На перемене в пионерскую как всегда ввалилась куча народу. Женька по-хозяйски расположился у стола, покрикивал на ребят, отобрал  у кого-то блестящий горн, водрузил на место и вразвалку направился к выходу. Выйдя за дверь, снова приоткрыл ее и заглянул.
- Так я зайду, - значительно напомнил он Дие и, победно оглядев присутствующих, скрылся. Сегодня он снова появился и, судя по подброшенной на стол змее, не один. Ну, что ж, джина не загонишь в бутылку, лучше постараться с ним договориться. 
- Тебя к телефону, - просунул  голову в дверь Димка. - Мальчик.
« Слава Богу, не Гарик и не Пашка», - подумала Дия, услышав в трубке Вовкин немного насмешливый и будто нарочно приглушенный голос. Последнее время ей совсем не хотелось общаться с  бывшими одноклассниками. Им было неинтересно и непонятно то, что занимало ее, а их разговоры, намеки и шуточки  просто бесили. Они не могли взять в толк, как можно опять вернуться в школу, и, кажется, слегка презирали ее за это. Впрочем, ей было безразлично. Она как-то сразу и резко отделила свою теперешнюю жизнь от прежней и не хотела никого в нее пускать. Единственной компанией, в которой она иногда ходила в кино или погулять, были восьмиклассники Мишка, Риф и Вовка. Они были завсегдатаями пионерской, ее помощниками, друзьями, ее рыцарями. С ними ей было просто и весело.

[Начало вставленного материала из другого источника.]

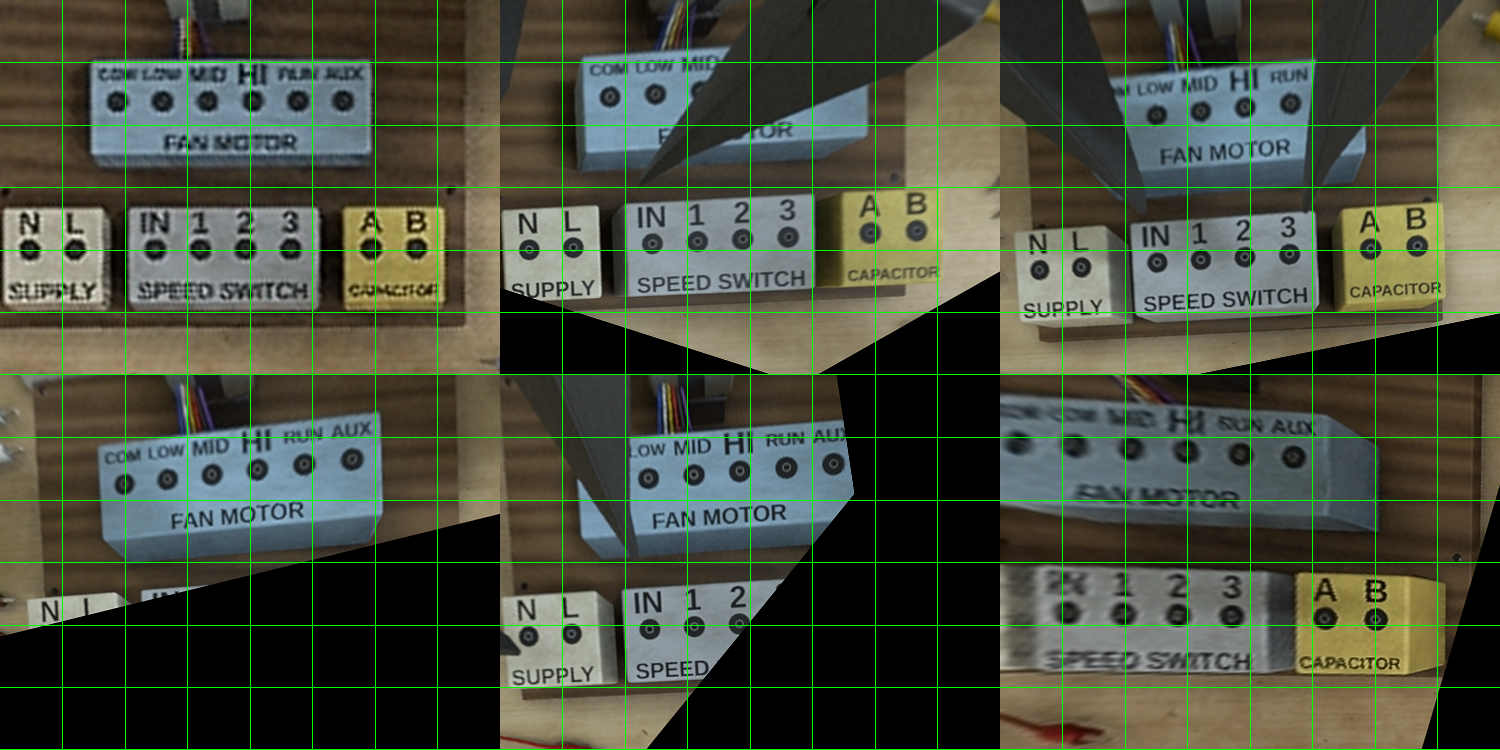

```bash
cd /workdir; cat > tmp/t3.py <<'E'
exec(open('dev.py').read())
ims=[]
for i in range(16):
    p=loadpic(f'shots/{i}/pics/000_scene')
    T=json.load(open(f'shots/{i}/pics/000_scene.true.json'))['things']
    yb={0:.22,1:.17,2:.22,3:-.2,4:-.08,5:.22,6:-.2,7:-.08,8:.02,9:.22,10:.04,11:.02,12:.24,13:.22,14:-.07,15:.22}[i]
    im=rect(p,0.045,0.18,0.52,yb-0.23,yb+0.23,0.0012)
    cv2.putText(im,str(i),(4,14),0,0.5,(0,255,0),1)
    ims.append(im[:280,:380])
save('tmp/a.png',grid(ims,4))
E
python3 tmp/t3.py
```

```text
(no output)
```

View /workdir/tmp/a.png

- В кино пойдем? Риф на всех билеты обещал. На «Ивана Васильевича». Классная комедия.
- Не могу, Вов. Мне к репетитору завтра, а я еще не подготовилась. Вы идите без меня, раз билеты.
- Ну, тогда завтра после занятия.
- Поздно будет.
- Так мы проводим. Идем?
- Я подумаю. А лучше идите сегодня одни, не страдайте из-за меня.
- Мы без тебя страдаем, - мрачно сообщил Вовка. – А ты очень испугалась?
- Чего? – не поняла перехода Дия.
- Ну, гадюки.
Ах, все-таки гадюка. Медаль тебе надо, Диечка. «За отвагу»
- Ты не беспокойся, он больше не будет хулиганить.
- Били. - Дие стало досадно. Она так старалась приручить этого дикого Горыныча, а они…
- Предупредили. Слегка. Ты же знаешь, мне драться нельзя.
- Слава Богу, что ты об этом помнишь, Первая перчатка. А вообще я и сама справлюсь. Я все-таки…
- Товарищ старшая пионервожатая, - докончил Вовка. – Знаем, не злись.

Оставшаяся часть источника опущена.